Bless God For What He Has Done

In Psalm 103: 6-7, David remembers and blesses God for what He has done for David's people.

  • God cares for and gives justice to people who are oppressed. Just as the Israelites labored as slaves in Egypt for 400 years before their deliverer, Moses, appeared, so the oppressed of today will have justice done for them. Maybe not in their life time, but eventually it will surely happen. He is a righteous and just God. He is faithful.

  • God loves us enough to "make known His ways" just as He did to Moses. God is not some cloud in the sky deity who stays hidden from us except for a few stray thunderbolts. No! Our God shows Himself strong for us. He makes Himself so known to us that He comes down in the form of a man, Jesus, to live and walk among us.


Bless God For His Graciousness

In Psalm 103: 8-10, David reminds us of the graciousness of God.

  • Unlike us, God doesn't get angry quickly, and He has an almost endless supply of mercy that He shows us. God doesn't hold grudges. When he does become angry with us for our rebellion, it will give way to compassion and forgiveness immediately when we seek His face.

  • David says, although we may have been disciplined for our sins by God, we haven't been dealt with as we deserved.


Bless God For His Mercy

In Psalm 103: 11-12, we are told about the greatness of God's mercy and forgiveness.

  • David explains that God's mercy is almost immeasurable towards those "who fear Him".
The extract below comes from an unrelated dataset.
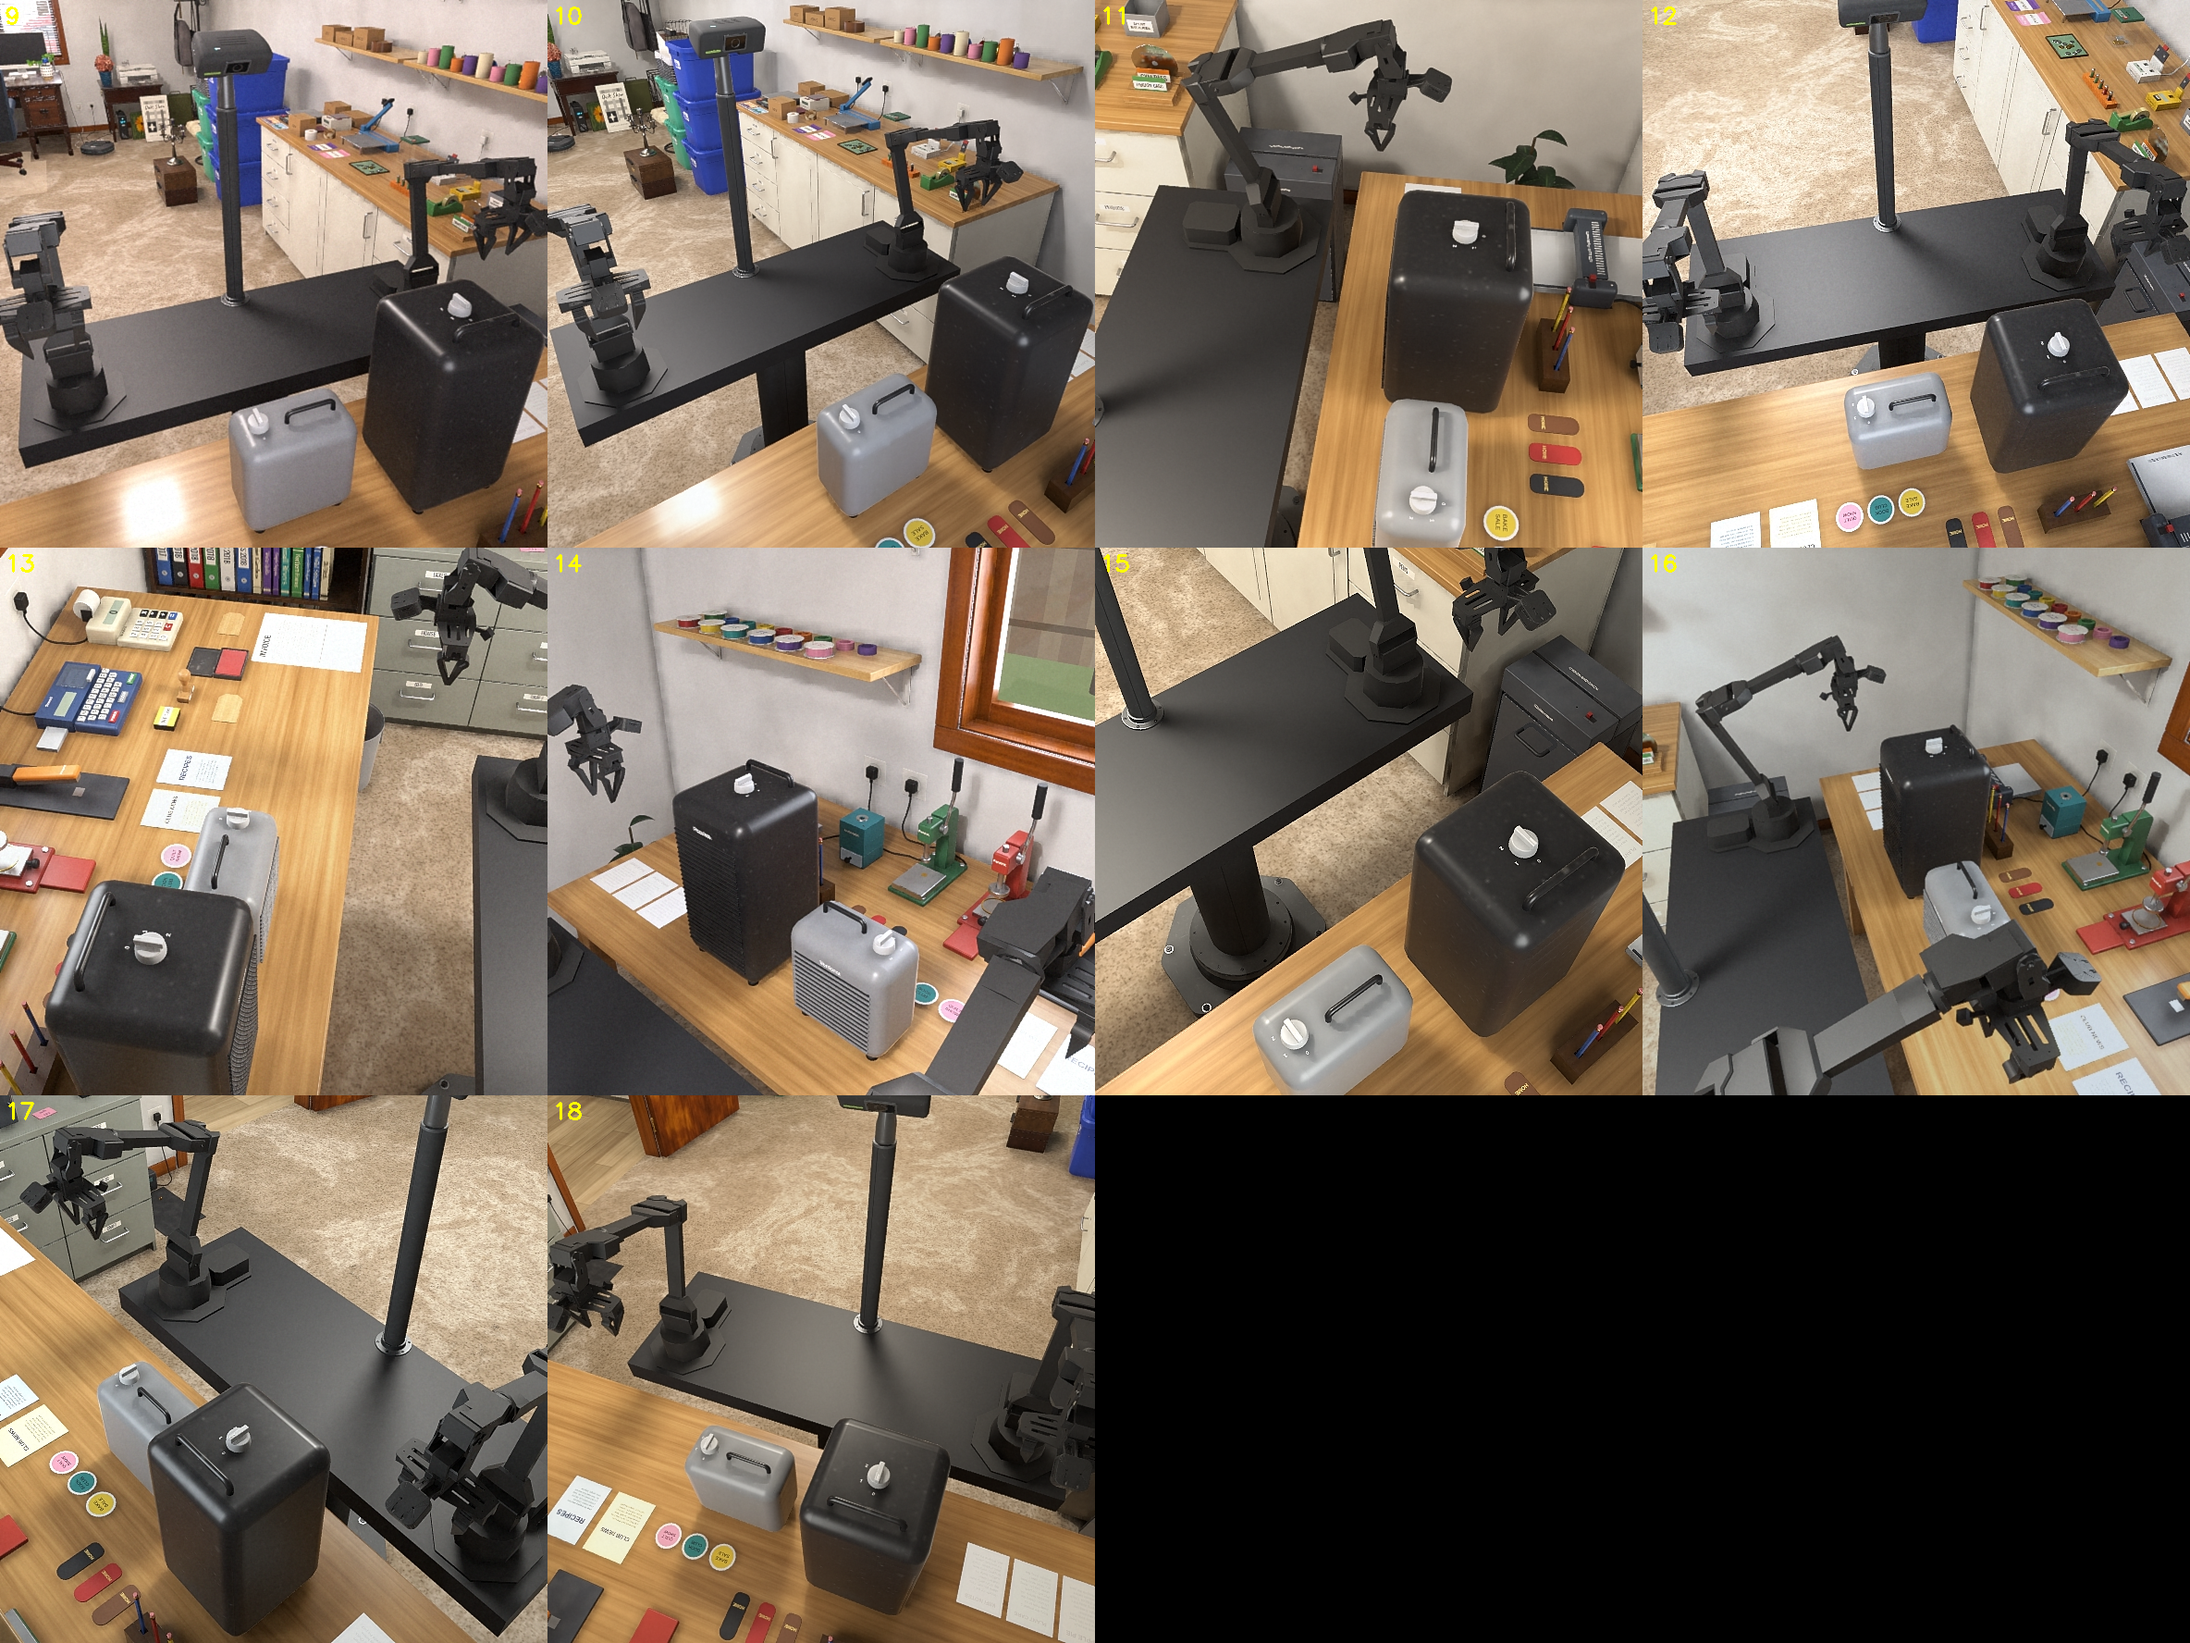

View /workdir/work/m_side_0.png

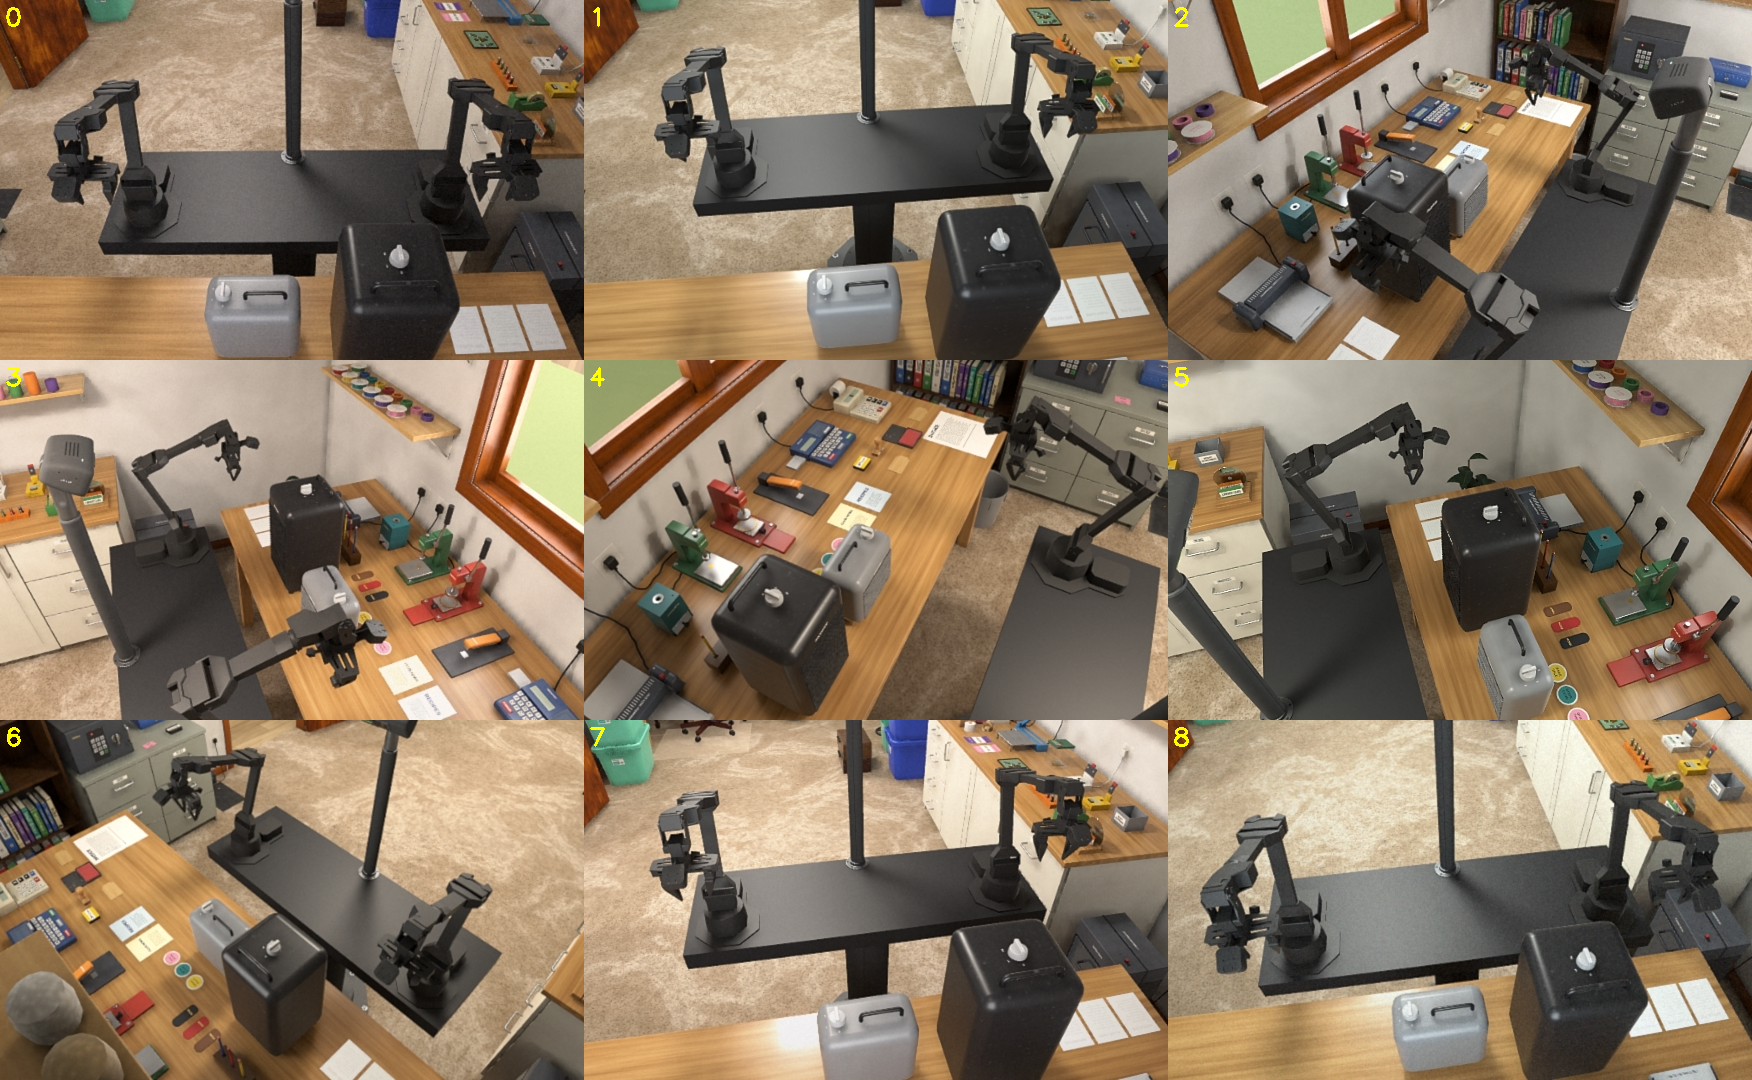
  • He removes our transgressions as far as the east is from the west. I love this commentary on this verse,

    “As the east and the west can never meet in one point, but be for ever at the same distance from each other, so our sins and their decreed punishment are removed to an eternal distance by his mercy.” (Clarke)


God Is Compassionate

In Psalm 103: 13-14, David tells us that if we fear Him, He will pity us like a father pities a child. God knows our frailties and our weaknesses better than anyone. When we see our own children struggling with life; making poor choices, trying to do what is right, suffering with sickness, we feel pity or compassion. In this verse, it means that God takes action. He does something to alleviate that suffering, just like a human father would.


God Is Merciful

In Psalm 103: 15-18, God promises his mercy on his frail creation. He promises mercy towards His obedient children who fear Him. God's great mercy and love is forever and without limit.


God Is Sovereign

In Psalm 103:19, David tells us that God's kingdom "rules over all". There is no aspect of creation that God does not command. God is sovereign over His creation. The author of 2 Chronicles 20:6 says, "You rule over all the kingdoms of the nations. In your hand are power and might, so that none is able to withstand you".


All Creation Bless God

Finally, in Psalm 103: 20-22, David calls on the angels in Heaven to bless God and goes further to say that all of God's works, every creation of God, should bless Him. As Psalm 19:1 says, the glory of God is even proclaimed by the Heavens that He created. Paul echoes this in 2 Corinthians 9:15 when he proclaims,

"Thanks be to God for his inexpressible gift!"

Bless God In Our Prayers With Intentionality

This call to bless God is not just for the angels and the heavens, but for each of us in our daily lives. When we pray it is easy to forget to bless God. I think it might be better if we were more intentional in our prayers. Maybe before you pray, take a moment to read Psalm 103 or other similar Psalms, and reflect on your own life. Remember that, "once I was lost but now I am found". Bless God for that. Bless God by your obedience, your love, your zeal to know Him and serve Him and others. Bless the Lord, O my soul!